他教了我开关的技巧,就去看望其他队员了。据说,李总的高反更严重。
大概过了半小时,我试着关了氧气。又过了半小时,我决定打开它。可是,拧开关的力气全无。氧气罐就在手边,我伸手就能够着,却拧不开。我从未这样受挫,或者说,绝望。想哭,可觉得眼泪也是能量,忍住了。隐约中,残存的意识只有四个字:我不想死。
到神山脚下已是第二天下午6点。在路上的时间,整整48小时。已自行弃疗的我被大家的欢呼声惊醒。“快看,神山!”我条件反射般猛然坐了起来,爬下车,使劲撑开厚重的眼皮。远处,一座被白雪覆盖的山,凛然傲视着一切。我觉得它不像山,更像一把剑,直插云霄。旁边的李总已经开始行朝拜之礼。他整个身体匍匐下去,三叩九拜。就在起身那一刻,他突然声音哽咽:“不知为什么,每次看到神山,都很感动。”随后,几颗大粒的泪珠滚落。这一幕把我看呆了,确切地说是吓呆了。一个平日威严、理性,看起来不食人间烟火的商业精英,突然在大家面前袒露自己真实脆弱的一面,我有一种说不明道不清的感受。
但我能理解他的感受,对一个佛教徒,转山是最好的修行。可并不是所有的佛教徒,都有这样的佛缘,能够来到神山,能够完成转山。今年已是李总第八年转山,他与神山之间的情感,也许远不只是转山。
一天的休整适应时间,转山正式开始了。凌晨6点,天还未亮。我们在黑暗中做了一个必胜的姿势,便迈开了双腿。说来也奇怪,到神山脚下后,我的高反一扫而光,除了睡觉容易被缺氧憋醒,其他和在平原上无异。但这并没有让我摆脱 “拖后腿”的命运。也许是人长得小,腿儿短;也许是平日太少运动,总之,出发不到一小时,我就被狠狠地甩在队尾。

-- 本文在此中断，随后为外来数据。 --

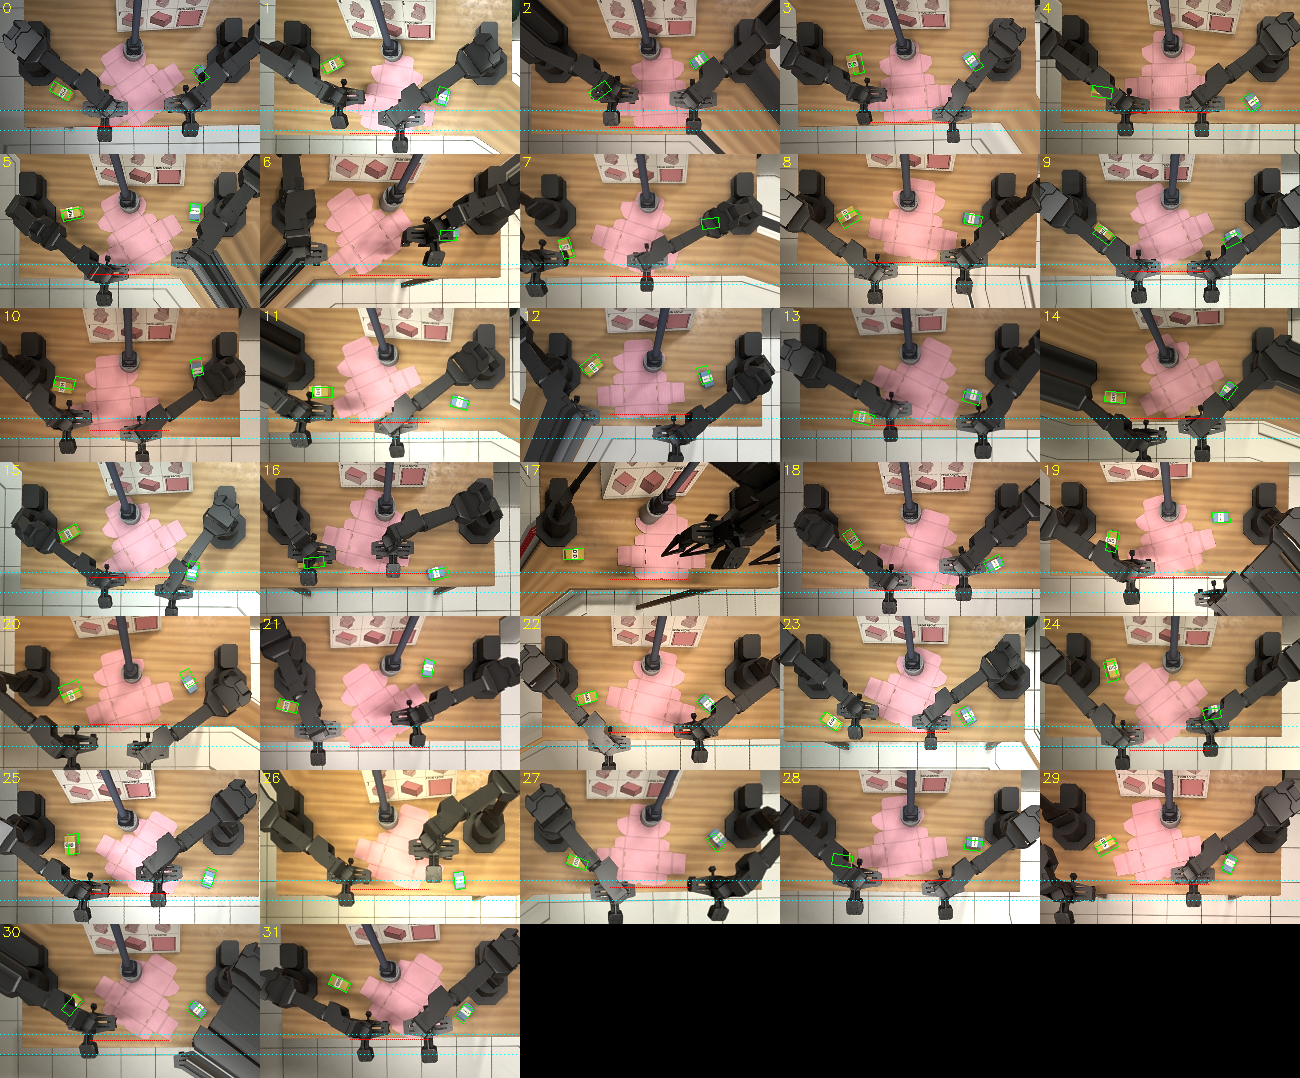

同伴给我算了很多数字,比如一共多少公里,到下一个休息站多少公里,一共要转几天之类,我一概没听进去。于我而言,转一圈是一个遥不可及的目标,我只要追上队伍,然后跟着队伍,最后到哪里,都不是我的事。我咬定这个目标,走得更坚定,结果,被落得更远……
当队伍再也看不到我们几个队尾时,同伴说肾脏疼。我一听急坏了,束手无策,只能哆哆嗦嗦地给随行医生打电话。
“药品都在休息站。”
“休息站在哪?”
“白色帐篷。”
我努力地往前看,道路一直往前延伸,茫茫无际,哪里有白色帐篷?!
我承认那段路大概是我有生走得最痛苦的一段。“走了多久了?”“一分钟。”“现在呢?”“两分钟。”就这样,把分钟当小时,把绝望当希望,不知挪了多久,一顶白色帐篷映入眼帘。同伴说,就在那一刻,他把轻生的念头抛弃了。我们像着了魔一样,风一般的速度走到白色帐篷,然后,砰然倒下。